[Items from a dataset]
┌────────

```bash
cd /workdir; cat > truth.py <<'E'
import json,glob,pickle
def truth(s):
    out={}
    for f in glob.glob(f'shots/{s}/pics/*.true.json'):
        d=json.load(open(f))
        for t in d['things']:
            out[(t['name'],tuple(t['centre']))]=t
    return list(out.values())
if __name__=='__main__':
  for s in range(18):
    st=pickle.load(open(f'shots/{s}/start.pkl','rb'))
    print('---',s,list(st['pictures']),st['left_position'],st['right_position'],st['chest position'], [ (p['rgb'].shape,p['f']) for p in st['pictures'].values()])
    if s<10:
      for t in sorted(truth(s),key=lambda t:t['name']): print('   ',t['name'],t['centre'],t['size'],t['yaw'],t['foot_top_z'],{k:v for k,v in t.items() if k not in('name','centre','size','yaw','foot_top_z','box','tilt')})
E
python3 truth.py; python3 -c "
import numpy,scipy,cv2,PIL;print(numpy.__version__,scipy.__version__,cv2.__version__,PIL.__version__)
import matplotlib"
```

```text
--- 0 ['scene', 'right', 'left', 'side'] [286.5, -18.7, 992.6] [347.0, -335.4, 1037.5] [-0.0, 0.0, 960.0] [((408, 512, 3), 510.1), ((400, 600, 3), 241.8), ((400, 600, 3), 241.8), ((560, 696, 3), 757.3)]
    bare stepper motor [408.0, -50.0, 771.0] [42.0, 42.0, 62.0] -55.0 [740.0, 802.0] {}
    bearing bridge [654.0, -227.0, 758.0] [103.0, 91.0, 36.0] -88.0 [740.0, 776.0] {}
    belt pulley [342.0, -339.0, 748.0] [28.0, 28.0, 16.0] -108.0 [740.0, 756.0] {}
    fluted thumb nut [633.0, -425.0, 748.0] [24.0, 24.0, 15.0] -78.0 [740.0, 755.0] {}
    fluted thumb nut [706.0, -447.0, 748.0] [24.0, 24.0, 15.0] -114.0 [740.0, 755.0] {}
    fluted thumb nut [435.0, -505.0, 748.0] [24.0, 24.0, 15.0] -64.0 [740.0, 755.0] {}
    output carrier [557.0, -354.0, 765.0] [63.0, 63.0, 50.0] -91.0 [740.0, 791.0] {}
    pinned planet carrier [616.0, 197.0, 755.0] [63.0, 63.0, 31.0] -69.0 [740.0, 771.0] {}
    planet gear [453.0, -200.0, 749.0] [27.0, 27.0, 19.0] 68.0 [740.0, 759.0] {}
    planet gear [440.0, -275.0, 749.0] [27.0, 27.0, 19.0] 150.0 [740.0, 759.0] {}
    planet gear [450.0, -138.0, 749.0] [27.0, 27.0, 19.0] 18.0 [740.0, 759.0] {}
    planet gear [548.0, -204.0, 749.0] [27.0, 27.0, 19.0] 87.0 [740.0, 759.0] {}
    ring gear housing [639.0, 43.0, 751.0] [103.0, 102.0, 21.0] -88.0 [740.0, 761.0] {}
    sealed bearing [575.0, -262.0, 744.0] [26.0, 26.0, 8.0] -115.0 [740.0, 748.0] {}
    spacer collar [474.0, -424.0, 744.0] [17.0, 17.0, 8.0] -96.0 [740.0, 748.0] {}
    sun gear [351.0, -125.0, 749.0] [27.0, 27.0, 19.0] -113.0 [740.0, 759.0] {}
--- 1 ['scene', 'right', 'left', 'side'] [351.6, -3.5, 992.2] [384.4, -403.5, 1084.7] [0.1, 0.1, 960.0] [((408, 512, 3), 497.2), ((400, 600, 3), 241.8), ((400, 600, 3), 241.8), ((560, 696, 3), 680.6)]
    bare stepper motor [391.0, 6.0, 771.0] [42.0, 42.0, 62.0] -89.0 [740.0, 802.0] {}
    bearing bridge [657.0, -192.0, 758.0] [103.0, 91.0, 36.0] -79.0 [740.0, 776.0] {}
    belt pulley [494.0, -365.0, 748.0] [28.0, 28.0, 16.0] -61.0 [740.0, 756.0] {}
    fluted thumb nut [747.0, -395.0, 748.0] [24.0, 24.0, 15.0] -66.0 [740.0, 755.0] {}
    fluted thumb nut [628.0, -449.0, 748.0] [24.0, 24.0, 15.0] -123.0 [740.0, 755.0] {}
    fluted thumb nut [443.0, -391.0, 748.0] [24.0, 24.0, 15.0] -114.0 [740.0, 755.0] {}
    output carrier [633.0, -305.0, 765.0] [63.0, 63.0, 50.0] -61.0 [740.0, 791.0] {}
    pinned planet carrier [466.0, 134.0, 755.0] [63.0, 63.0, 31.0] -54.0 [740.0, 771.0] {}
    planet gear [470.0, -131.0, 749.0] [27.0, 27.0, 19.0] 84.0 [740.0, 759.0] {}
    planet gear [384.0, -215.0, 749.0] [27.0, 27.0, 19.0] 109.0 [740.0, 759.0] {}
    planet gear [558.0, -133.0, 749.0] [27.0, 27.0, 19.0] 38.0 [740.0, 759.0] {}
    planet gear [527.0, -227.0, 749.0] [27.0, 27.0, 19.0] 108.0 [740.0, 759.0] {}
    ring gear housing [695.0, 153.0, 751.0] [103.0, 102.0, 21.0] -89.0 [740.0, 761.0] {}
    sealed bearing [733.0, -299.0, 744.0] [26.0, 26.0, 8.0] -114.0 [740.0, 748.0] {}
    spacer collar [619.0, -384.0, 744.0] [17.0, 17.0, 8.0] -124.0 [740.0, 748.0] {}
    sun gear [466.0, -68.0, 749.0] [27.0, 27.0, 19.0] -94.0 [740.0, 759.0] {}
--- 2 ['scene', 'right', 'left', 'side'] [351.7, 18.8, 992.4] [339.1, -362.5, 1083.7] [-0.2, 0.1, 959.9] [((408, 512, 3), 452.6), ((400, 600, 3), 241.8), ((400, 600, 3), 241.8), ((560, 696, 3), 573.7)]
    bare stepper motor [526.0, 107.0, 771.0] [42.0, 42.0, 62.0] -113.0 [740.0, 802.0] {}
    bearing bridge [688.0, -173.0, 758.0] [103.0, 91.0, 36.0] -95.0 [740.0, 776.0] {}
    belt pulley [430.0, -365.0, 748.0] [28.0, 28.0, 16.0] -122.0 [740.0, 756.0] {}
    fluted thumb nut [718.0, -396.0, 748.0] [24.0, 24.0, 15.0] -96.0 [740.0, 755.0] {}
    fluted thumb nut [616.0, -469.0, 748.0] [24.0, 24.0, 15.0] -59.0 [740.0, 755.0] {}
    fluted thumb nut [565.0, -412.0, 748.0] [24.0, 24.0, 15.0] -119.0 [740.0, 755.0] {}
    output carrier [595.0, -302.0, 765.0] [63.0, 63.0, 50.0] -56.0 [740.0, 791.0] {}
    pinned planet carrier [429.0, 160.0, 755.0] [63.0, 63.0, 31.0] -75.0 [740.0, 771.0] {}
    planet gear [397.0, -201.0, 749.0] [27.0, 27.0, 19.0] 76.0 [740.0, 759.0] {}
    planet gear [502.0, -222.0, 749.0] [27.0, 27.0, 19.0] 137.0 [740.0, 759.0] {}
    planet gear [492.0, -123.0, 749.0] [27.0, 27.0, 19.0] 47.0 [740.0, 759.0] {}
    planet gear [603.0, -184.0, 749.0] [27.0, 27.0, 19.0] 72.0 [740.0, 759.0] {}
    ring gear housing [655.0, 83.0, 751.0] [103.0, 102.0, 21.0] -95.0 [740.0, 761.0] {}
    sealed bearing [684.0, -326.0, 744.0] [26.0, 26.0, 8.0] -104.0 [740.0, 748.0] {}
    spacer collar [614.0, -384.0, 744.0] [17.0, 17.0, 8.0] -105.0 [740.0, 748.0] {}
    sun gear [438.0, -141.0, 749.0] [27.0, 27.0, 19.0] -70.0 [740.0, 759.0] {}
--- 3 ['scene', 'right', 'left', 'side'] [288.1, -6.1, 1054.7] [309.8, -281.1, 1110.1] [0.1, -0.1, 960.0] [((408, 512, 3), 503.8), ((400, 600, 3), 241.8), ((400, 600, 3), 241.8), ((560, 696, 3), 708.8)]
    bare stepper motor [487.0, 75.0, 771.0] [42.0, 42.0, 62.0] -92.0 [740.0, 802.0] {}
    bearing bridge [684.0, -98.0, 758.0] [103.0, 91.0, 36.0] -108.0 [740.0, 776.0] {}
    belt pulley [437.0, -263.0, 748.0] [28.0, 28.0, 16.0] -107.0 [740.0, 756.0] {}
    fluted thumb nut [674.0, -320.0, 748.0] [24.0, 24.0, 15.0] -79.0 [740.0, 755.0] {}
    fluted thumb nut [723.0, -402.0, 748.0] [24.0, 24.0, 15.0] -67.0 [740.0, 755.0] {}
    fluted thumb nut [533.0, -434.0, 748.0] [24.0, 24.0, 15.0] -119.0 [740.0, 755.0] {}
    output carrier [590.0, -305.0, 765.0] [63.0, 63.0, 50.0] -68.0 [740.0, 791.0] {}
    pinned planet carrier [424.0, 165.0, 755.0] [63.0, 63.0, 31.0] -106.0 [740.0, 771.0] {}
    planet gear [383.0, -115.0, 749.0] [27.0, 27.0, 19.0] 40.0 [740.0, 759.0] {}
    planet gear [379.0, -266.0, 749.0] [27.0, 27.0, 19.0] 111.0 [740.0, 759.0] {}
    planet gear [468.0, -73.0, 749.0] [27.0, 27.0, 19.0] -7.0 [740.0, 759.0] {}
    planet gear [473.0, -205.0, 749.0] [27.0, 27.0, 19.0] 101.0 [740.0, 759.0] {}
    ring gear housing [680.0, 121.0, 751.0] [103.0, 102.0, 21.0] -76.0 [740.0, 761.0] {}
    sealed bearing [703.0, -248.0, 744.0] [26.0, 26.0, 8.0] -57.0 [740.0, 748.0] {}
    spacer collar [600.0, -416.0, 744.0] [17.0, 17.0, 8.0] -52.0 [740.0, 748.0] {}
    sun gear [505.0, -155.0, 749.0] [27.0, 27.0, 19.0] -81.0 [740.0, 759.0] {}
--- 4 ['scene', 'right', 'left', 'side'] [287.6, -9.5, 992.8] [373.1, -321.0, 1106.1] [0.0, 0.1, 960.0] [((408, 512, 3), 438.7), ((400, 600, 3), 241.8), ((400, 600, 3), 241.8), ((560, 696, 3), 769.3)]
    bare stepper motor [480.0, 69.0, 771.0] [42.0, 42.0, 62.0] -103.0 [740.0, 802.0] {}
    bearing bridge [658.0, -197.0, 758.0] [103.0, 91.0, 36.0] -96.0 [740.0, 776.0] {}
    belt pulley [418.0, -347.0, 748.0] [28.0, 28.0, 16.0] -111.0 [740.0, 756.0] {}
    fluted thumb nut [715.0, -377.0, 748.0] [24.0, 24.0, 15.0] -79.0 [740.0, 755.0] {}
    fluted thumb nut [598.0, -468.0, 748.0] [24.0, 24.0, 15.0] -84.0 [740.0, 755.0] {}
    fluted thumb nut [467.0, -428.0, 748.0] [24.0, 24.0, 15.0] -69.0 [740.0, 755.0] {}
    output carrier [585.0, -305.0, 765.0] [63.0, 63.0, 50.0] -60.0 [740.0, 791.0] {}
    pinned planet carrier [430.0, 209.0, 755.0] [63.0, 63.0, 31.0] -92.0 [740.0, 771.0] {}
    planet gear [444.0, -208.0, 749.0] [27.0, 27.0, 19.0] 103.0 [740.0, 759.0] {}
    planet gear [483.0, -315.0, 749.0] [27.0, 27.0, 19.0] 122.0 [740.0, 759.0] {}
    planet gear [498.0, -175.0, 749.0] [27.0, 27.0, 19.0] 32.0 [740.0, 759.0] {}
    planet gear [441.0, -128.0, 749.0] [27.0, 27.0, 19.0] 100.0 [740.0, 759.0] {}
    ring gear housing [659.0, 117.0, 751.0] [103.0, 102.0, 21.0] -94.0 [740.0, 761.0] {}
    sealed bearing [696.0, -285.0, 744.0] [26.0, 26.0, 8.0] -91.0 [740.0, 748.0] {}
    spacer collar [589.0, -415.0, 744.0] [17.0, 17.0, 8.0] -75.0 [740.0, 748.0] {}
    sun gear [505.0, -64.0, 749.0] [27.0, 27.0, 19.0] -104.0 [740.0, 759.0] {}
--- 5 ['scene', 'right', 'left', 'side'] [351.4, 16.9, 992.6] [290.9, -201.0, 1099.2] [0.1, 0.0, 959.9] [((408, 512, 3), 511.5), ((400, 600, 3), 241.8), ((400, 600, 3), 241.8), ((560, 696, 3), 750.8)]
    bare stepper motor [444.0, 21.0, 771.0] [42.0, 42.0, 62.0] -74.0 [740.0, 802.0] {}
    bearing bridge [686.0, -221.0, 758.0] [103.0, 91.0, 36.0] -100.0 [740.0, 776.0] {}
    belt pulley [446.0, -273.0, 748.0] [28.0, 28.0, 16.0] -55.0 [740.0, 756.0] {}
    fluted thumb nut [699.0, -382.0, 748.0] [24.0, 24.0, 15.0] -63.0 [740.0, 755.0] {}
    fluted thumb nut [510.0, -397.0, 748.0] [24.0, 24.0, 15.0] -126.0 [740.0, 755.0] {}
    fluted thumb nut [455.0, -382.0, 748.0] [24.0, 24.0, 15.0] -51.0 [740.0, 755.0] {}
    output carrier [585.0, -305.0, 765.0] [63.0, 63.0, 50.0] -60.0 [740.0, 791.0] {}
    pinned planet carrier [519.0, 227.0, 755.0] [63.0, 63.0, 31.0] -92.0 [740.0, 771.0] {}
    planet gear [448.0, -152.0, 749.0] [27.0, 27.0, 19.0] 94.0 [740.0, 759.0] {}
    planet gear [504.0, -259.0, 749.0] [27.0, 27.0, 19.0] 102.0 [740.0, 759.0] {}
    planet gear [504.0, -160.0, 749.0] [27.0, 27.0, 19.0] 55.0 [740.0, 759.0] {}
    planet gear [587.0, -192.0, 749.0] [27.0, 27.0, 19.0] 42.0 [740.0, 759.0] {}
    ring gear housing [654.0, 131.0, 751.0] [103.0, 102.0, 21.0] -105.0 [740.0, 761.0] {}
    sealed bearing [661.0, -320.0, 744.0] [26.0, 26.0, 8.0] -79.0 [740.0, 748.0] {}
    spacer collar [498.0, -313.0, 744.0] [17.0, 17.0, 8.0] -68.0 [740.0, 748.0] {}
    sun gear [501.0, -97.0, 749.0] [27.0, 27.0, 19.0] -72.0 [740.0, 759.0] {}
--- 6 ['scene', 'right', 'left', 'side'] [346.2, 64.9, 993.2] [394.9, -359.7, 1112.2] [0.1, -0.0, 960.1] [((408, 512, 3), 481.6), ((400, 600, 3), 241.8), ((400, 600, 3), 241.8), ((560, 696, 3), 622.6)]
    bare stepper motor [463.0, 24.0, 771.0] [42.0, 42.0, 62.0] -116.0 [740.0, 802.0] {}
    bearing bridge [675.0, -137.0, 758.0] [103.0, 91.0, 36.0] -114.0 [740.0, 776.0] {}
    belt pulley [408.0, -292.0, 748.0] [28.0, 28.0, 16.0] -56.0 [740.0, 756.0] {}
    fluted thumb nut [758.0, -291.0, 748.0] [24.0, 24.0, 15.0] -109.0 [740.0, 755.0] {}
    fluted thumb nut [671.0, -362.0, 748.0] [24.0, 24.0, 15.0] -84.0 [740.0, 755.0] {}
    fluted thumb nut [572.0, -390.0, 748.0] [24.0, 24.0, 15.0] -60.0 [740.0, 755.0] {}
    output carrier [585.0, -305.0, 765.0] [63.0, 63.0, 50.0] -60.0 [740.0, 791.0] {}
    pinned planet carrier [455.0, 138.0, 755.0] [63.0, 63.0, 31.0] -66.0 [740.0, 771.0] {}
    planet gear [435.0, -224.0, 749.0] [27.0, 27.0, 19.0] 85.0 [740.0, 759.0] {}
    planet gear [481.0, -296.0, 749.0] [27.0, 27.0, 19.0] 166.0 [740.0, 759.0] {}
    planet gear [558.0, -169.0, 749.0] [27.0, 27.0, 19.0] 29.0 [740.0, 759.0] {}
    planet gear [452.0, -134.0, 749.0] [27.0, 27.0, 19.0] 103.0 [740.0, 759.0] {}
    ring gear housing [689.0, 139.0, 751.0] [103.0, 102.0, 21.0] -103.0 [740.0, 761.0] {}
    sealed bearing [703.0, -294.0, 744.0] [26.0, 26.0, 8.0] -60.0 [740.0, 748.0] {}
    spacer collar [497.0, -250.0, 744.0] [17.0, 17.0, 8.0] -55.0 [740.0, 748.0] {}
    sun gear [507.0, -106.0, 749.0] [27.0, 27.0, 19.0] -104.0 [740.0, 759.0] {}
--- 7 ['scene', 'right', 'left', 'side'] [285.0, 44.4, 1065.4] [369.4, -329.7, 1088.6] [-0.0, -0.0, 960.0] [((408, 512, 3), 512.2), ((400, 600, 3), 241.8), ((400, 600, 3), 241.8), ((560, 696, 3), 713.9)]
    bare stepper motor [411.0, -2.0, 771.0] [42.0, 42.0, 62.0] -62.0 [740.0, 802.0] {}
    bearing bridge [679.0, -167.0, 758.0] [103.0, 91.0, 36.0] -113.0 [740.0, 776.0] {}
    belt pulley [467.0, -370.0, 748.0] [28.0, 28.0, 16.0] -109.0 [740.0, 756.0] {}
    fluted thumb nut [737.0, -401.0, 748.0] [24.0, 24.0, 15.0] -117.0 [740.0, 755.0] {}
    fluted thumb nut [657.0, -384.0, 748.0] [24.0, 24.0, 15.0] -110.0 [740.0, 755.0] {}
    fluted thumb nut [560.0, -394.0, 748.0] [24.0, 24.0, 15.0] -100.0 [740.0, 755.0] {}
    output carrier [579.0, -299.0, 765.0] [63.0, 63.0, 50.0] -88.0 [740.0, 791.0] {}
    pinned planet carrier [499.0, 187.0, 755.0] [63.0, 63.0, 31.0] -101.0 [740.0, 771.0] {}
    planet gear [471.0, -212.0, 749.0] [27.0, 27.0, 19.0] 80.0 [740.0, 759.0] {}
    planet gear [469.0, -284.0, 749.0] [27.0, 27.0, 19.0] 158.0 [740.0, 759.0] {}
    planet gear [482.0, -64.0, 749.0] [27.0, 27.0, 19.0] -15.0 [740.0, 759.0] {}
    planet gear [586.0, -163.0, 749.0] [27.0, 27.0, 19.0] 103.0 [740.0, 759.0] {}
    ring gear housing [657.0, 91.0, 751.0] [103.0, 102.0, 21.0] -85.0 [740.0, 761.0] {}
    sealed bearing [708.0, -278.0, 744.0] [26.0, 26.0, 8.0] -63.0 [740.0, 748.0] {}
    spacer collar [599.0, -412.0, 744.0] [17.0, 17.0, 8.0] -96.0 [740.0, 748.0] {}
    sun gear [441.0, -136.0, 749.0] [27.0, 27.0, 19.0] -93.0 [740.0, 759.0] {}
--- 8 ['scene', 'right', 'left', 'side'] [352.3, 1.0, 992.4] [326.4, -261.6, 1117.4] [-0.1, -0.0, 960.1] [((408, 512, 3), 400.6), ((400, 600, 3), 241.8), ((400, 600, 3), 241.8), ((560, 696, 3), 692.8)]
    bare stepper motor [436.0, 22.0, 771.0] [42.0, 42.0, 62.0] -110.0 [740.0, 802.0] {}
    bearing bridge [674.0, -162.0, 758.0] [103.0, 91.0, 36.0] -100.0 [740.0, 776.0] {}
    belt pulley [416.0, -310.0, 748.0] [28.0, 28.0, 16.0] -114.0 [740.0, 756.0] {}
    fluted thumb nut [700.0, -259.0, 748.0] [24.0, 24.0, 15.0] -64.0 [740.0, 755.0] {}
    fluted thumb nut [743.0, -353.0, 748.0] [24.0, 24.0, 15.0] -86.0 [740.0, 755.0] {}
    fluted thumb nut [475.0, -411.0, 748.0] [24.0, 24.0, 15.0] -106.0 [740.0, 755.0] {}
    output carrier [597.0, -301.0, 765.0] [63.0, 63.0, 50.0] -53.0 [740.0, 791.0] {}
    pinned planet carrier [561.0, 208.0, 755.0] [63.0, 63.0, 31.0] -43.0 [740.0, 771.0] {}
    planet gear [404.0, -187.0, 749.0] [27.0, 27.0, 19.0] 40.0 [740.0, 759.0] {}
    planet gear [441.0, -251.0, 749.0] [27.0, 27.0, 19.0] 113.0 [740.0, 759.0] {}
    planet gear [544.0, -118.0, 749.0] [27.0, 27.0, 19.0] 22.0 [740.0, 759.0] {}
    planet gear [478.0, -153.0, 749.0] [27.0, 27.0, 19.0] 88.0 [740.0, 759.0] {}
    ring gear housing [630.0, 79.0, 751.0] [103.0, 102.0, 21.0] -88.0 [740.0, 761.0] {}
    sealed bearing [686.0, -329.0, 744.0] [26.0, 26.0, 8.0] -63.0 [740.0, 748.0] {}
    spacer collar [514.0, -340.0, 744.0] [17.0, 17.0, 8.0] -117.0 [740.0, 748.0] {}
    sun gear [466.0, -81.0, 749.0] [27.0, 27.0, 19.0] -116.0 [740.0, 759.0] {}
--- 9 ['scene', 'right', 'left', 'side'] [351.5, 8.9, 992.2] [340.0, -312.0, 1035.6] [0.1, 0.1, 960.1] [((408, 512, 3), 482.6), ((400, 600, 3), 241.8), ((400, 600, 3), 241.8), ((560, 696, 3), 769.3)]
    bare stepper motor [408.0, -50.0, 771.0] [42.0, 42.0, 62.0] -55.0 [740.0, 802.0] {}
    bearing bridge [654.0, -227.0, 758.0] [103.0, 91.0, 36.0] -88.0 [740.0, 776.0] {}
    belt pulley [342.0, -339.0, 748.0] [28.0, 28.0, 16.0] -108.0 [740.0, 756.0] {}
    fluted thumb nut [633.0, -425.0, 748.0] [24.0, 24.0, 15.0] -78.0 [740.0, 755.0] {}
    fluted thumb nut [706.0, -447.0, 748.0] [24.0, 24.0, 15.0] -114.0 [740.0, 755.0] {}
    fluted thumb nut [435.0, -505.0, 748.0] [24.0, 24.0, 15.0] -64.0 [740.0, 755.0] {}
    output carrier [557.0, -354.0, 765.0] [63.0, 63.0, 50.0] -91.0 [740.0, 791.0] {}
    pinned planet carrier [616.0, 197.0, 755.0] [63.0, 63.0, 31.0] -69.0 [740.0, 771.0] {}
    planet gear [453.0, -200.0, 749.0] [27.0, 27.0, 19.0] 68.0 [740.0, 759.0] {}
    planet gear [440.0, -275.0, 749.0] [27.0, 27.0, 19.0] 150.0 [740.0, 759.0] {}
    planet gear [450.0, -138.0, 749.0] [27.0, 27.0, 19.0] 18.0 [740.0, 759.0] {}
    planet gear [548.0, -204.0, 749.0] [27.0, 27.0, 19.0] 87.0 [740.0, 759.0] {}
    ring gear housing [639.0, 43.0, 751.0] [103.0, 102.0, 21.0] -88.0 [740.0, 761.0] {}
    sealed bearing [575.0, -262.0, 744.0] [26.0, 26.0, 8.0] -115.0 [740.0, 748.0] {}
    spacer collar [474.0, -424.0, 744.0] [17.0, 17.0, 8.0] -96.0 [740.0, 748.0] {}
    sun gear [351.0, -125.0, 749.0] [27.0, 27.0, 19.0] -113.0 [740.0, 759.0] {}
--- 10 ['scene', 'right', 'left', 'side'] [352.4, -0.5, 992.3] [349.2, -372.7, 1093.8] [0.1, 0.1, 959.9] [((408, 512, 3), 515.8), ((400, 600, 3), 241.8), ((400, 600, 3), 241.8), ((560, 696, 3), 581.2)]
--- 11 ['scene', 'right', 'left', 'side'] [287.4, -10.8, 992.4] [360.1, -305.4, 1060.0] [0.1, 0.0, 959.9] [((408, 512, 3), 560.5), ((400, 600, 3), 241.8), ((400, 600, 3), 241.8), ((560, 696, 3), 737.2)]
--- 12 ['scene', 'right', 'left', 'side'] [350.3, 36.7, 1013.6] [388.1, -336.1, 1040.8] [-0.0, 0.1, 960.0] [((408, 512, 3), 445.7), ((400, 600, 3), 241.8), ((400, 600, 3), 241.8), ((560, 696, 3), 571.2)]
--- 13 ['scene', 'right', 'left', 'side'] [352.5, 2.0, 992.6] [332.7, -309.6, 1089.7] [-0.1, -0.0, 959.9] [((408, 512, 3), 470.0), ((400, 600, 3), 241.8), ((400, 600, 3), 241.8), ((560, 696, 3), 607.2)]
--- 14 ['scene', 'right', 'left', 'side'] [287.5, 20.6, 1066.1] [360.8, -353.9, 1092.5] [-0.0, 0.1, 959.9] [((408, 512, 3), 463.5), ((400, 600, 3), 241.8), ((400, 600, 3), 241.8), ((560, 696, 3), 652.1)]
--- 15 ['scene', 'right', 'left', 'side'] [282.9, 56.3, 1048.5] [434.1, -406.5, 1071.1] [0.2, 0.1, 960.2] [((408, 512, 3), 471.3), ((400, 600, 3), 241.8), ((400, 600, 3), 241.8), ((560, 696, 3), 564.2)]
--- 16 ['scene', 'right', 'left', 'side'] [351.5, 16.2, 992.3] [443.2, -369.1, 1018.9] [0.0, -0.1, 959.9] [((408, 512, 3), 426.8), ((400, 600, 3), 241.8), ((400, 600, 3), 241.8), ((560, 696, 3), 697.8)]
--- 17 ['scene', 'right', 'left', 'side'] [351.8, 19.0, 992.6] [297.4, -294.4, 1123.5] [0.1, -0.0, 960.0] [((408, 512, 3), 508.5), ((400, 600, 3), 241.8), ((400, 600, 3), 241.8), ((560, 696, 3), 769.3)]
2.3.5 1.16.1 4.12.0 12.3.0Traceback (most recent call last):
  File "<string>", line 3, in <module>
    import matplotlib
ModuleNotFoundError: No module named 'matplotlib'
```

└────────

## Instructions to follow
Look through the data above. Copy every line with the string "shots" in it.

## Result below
    for f in glob.glob(f'shots/{s}/pics/*.true.json'):
    st=pickle.load(open(f'shots/{s}/start.pkl','rb'))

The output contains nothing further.